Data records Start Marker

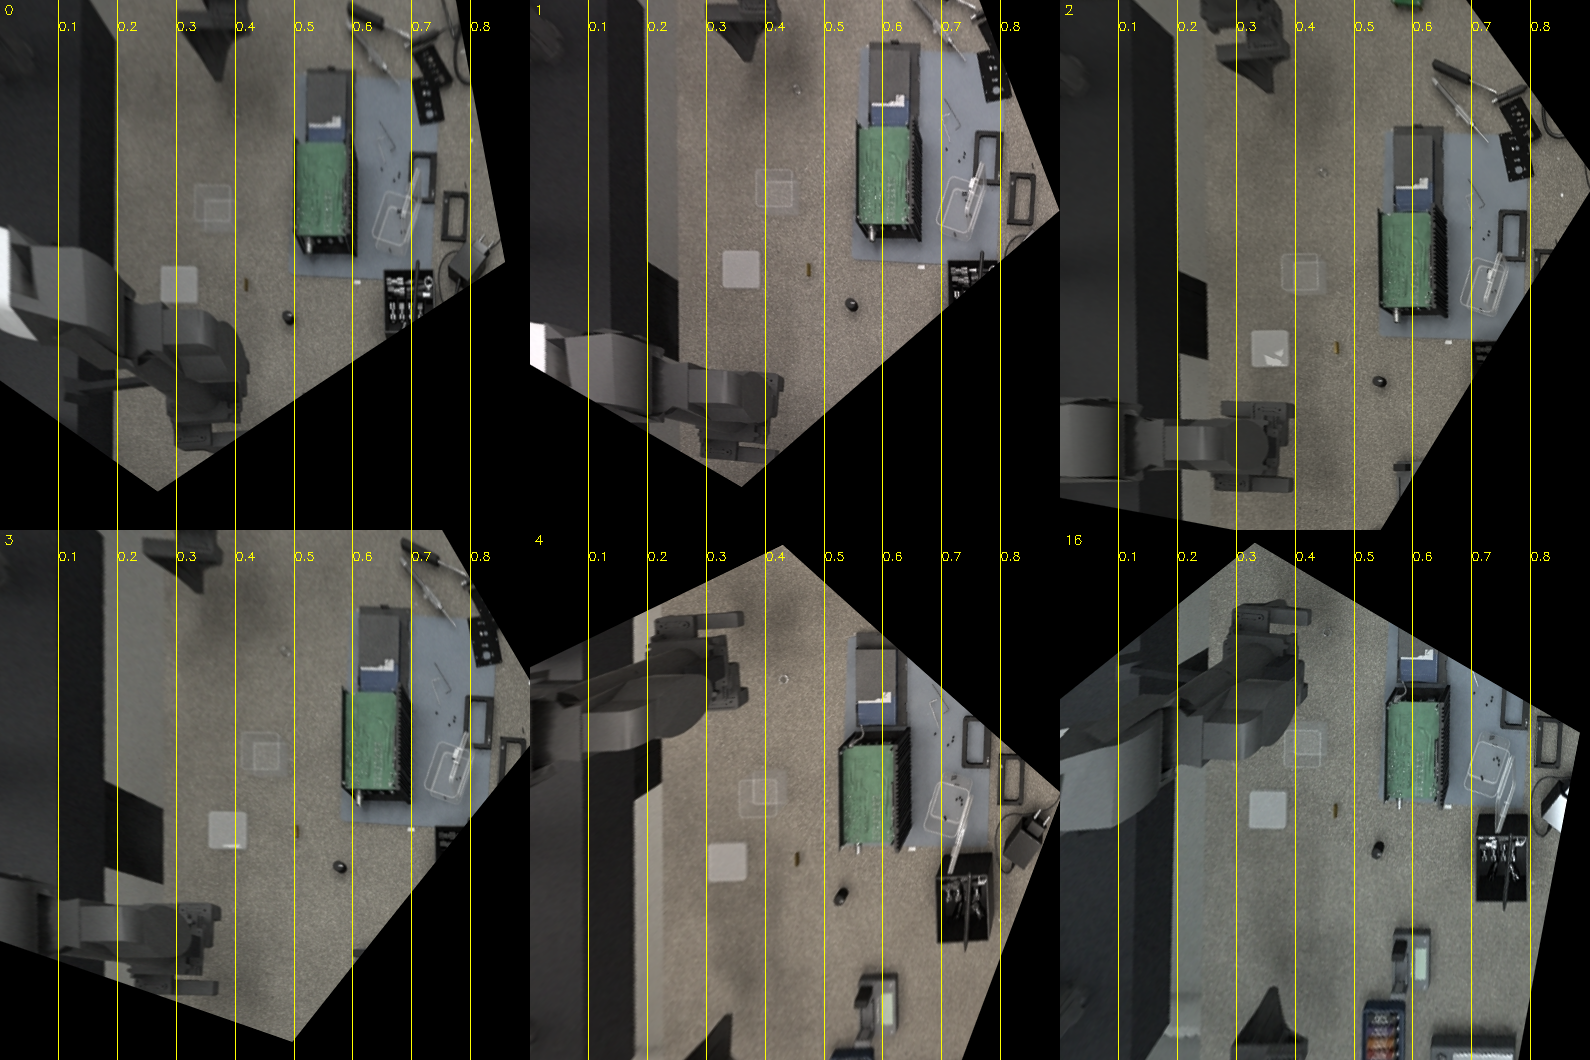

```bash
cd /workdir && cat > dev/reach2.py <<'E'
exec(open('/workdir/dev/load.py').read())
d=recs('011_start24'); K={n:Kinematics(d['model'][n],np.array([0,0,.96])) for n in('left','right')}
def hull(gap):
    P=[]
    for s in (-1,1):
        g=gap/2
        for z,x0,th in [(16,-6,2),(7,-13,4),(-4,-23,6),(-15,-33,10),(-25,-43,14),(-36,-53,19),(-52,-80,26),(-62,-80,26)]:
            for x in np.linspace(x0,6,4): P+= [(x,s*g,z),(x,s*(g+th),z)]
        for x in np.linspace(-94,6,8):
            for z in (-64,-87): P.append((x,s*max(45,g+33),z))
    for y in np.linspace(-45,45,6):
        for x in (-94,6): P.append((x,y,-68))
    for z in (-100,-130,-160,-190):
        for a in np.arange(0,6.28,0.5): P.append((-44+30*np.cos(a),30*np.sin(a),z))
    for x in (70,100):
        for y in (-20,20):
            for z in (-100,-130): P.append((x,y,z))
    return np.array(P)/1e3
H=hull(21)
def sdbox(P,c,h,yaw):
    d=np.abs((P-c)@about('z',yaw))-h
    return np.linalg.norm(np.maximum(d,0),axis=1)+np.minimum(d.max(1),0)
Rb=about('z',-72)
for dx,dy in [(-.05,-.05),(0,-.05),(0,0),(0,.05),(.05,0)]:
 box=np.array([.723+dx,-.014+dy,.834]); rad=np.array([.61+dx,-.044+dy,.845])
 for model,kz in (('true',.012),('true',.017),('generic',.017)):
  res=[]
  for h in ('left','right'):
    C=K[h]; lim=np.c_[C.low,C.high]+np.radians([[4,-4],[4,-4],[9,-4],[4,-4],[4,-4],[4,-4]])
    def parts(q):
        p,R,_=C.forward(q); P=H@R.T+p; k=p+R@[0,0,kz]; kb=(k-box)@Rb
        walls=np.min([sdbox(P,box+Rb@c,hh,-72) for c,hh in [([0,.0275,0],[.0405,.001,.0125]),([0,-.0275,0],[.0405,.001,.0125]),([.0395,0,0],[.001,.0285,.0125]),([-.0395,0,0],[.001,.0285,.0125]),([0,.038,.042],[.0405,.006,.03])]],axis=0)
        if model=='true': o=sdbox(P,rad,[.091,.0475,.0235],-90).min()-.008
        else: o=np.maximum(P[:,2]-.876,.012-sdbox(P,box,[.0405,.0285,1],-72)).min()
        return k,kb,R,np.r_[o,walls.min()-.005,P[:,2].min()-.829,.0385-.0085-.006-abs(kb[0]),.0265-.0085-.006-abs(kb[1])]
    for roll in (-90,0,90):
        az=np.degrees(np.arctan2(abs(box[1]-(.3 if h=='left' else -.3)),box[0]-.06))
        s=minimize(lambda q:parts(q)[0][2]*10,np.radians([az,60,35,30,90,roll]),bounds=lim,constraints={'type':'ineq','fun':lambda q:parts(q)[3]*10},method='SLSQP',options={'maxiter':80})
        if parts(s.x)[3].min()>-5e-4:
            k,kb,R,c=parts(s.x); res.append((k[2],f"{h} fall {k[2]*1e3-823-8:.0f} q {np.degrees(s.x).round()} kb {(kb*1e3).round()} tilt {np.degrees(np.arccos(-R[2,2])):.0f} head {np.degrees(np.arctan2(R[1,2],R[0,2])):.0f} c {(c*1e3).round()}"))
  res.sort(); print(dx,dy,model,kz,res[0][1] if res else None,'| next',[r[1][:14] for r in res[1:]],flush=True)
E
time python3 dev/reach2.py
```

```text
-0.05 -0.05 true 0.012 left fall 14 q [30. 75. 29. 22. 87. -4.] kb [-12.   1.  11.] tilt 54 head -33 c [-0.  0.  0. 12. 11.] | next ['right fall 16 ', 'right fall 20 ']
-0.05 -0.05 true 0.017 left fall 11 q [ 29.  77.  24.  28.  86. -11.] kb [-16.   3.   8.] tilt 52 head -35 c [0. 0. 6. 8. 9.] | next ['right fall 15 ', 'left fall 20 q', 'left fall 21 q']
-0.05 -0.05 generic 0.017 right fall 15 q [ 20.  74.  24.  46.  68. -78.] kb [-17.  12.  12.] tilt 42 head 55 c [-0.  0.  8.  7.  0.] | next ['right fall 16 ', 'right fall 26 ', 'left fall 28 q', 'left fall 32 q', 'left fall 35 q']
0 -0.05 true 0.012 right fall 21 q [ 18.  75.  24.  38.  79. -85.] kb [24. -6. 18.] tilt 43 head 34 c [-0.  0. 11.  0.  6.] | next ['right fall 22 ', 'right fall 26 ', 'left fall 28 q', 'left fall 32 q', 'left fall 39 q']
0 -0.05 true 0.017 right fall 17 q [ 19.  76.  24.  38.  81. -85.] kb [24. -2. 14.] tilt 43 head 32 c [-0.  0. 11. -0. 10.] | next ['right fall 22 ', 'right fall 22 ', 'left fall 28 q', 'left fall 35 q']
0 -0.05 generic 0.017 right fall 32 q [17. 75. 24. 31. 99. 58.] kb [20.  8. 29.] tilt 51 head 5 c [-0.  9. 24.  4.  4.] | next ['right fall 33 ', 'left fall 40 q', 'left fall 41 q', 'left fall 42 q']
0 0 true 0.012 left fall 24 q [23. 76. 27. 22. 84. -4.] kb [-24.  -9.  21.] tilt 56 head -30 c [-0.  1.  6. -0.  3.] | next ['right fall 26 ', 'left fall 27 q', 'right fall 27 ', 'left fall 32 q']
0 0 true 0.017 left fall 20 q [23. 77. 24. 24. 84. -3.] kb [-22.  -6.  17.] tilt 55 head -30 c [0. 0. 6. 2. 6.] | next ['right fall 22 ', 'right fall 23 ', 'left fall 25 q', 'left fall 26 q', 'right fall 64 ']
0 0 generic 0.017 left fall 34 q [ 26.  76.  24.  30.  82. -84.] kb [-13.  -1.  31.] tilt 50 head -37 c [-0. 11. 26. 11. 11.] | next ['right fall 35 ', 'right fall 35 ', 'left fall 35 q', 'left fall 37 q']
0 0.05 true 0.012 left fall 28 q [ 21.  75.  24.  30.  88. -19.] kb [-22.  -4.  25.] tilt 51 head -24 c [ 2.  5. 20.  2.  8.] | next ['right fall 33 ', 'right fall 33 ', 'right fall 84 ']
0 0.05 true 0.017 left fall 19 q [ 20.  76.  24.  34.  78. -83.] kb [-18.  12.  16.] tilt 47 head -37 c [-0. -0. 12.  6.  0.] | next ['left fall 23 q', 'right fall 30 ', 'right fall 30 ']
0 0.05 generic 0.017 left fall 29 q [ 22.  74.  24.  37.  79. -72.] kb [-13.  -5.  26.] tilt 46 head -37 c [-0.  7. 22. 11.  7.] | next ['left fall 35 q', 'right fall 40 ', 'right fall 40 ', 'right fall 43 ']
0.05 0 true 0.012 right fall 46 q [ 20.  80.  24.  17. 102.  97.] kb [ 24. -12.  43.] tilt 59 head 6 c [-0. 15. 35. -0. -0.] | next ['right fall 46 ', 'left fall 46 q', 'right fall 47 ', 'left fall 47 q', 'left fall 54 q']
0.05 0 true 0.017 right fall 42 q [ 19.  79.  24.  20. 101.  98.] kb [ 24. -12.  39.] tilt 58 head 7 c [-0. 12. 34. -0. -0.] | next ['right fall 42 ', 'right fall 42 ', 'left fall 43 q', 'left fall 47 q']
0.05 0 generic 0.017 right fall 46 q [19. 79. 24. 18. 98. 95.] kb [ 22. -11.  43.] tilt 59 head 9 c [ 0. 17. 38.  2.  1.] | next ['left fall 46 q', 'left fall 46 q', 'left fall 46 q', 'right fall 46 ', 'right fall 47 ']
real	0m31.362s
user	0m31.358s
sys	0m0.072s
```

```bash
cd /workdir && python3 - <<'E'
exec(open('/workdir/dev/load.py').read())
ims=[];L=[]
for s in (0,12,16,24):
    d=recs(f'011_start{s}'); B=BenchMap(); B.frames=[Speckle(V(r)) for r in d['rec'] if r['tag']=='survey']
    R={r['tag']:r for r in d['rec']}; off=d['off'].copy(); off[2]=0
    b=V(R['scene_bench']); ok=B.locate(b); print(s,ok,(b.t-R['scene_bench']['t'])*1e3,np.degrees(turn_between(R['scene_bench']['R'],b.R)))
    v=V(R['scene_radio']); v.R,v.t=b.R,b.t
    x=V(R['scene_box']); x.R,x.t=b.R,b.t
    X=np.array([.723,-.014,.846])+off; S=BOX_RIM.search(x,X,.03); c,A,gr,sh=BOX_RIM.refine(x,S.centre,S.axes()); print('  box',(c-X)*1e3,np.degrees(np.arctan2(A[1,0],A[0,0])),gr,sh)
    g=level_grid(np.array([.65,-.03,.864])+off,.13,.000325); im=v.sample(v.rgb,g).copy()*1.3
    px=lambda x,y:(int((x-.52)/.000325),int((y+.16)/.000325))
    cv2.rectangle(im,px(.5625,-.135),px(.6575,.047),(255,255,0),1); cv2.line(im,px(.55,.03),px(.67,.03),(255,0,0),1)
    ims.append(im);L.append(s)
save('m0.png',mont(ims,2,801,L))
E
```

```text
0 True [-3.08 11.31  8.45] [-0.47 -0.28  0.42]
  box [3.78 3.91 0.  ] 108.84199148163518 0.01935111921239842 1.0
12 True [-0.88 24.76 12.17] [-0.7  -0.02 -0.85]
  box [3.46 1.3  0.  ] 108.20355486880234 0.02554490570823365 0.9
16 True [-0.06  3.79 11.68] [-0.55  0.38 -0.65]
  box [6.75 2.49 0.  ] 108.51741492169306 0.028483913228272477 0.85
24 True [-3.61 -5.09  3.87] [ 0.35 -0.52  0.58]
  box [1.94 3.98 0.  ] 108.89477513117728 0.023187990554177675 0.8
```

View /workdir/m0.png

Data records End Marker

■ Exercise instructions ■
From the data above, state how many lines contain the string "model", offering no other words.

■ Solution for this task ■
4